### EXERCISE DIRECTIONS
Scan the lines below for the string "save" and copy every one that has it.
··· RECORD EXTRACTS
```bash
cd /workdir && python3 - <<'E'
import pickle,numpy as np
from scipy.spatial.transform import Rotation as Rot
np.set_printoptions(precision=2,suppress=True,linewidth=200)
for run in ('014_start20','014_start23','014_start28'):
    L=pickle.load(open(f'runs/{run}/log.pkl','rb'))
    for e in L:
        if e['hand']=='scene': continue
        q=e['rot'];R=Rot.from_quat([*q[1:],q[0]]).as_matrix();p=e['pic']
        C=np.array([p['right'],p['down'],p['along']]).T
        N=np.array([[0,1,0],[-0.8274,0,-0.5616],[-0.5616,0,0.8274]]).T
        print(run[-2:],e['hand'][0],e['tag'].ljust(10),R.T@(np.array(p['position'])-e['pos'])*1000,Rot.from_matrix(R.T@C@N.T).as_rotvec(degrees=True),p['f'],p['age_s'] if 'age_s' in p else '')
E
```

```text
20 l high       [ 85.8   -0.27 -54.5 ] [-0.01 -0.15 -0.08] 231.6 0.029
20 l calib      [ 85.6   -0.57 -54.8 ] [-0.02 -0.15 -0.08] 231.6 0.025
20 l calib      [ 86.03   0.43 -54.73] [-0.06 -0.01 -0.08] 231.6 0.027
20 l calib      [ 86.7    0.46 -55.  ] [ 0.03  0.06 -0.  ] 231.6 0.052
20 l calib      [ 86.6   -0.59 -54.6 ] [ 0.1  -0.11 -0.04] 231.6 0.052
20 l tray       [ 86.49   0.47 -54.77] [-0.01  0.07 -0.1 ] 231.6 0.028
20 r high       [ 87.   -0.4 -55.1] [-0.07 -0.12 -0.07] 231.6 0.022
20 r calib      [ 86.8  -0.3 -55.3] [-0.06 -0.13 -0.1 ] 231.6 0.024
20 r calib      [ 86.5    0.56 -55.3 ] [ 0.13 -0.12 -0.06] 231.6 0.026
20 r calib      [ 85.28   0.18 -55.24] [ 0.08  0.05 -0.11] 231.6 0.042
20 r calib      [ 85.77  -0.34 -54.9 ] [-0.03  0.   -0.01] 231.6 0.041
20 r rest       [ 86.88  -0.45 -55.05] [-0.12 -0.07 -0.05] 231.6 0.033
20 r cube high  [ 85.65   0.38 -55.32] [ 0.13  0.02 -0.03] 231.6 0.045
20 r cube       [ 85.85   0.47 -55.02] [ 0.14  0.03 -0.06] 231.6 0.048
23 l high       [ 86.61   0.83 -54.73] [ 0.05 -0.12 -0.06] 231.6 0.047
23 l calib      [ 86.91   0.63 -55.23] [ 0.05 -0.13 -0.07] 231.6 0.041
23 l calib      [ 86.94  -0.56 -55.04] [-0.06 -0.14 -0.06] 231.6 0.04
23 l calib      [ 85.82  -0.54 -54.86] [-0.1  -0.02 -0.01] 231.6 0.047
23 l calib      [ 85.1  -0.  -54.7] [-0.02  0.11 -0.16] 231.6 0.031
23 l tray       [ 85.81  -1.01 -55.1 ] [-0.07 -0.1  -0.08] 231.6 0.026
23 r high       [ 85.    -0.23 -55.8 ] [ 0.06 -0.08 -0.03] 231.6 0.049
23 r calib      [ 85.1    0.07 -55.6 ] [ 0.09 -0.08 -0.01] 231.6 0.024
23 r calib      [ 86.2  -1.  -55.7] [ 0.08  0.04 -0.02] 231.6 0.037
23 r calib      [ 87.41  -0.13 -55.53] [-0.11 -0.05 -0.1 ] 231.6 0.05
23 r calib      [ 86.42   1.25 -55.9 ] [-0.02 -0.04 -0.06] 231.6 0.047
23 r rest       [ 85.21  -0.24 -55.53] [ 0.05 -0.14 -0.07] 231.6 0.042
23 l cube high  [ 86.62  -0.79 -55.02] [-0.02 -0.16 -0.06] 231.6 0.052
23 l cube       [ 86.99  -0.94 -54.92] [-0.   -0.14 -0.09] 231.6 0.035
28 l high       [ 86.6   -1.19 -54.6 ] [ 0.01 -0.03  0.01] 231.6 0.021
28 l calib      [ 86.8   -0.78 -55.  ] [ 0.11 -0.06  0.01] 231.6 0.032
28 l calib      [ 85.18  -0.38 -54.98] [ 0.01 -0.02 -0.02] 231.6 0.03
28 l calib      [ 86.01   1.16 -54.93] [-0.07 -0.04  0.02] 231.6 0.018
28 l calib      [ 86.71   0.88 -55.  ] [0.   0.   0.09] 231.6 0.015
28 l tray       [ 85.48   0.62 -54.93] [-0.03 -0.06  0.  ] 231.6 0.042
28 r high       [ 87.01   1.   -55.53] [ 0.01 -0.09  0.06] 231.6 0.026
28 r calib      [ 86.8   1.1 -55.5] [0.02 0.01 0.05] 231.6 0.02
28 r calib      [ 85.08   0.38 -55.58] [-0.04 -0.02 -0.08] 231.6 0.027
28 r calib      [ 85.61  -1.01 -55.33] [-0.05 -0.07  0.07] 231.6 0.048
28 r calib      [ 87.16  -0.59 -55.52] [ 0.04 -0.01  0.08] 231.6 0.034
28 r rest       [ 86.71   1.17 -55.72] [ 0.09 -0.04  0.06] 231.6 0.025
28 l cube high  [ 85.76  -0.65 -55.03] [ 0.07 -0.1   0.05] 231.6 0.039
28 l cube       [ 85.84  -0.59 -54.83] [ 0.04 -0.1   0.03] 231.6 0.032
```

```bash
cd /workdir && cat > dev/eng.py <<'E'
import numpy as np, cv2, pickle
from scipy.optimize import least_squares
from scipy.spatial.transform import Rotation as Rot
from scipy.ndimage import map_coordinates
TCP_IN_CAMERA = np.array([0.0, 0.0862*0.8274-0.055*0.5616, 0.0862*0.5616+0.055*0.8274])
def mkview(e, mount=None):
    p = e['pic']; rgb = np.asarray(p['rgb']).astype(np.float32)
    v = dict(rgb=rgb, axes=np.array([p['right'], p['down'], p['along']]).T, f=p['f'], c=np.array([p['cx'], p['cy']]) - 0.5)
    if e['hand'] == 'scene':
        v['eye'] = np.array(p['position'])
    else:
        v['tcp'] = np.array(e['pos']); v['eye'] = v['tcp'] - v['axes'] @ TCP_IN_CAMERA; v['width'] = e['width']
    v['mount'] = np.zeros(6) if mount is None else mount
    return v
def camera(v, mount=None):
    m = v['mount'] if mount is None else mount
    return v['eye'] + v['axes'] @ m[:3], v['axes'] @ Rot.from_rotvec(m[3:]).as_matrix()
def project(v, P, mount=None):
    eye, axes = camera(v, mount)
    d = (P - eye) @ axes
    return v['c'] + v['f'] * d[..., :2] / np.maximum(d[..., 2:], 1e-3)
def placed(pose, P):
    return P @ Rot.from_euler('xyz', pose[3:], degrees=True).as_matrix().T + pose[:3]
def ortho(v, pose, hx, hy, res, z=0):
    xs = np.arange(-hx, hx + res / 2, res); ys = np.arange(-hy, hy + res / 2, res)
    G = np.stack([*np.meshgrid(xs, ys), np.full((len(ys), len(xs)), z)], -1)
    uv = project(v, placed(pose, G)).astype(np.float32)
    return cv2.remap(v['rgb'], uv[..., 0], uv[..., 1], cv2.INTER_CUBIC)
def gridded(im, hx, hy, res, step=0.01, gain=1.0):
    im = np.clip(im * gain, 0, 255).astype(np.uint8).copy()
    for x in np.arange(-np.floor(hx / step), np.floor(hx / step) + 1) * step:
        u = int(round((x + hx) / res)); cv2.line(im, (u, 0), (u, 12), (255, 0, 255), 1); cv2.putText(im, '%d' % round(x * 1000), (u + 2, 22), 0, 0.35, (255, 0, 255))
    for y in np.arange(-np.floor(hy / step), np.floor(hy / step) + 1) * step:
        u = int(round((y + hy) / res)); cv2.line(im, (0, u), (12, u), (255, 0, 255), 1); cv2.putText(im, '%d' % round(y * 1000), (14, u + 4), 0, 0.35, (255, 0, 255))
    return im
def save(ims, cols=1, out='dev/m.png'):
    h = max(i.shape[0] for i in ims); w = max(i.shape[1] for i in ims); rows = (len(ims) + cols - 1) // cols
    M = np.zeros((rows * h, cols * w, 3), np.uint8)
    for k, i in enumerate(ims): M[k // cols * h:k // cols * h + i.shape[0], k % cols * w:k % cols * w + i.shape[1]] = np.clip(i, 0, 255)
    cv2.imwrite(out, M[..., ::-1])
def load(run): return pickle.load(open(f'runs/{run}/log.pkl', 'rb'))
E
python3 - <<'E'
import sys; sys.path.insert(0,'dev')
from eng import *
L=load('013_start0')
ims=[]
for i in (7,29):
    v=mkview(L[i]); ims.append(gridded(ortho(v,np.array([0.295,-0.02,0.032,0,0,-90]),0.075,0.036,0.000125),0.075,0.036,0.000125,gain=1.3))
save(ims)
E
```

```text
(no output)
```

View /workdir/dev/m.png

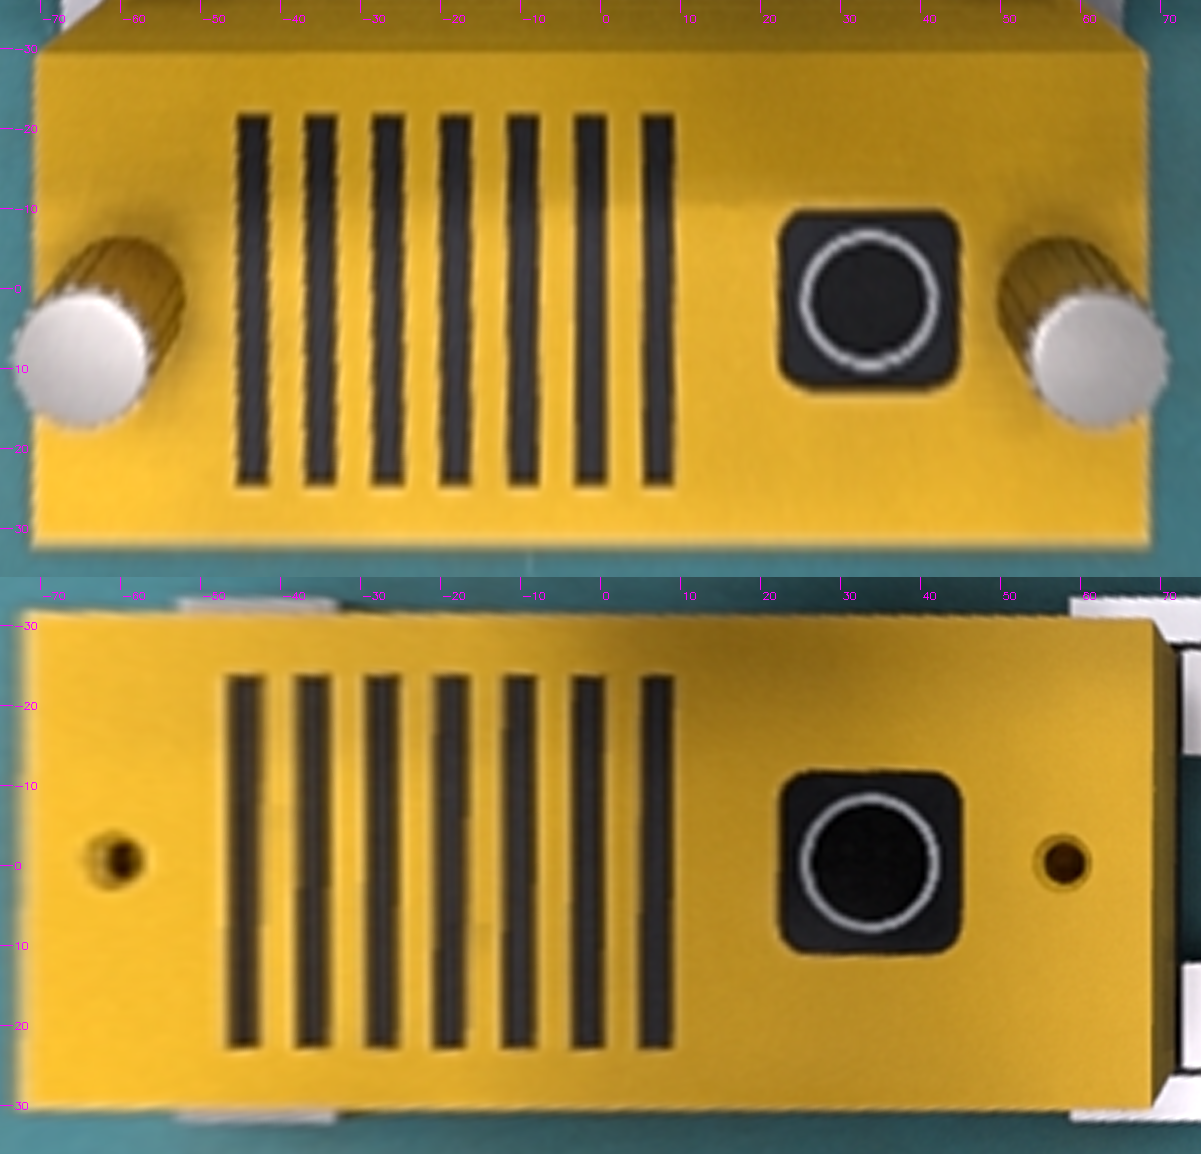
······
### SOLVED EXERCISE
def save(ims, cols=1, out='dev/m.png'):
save(ims)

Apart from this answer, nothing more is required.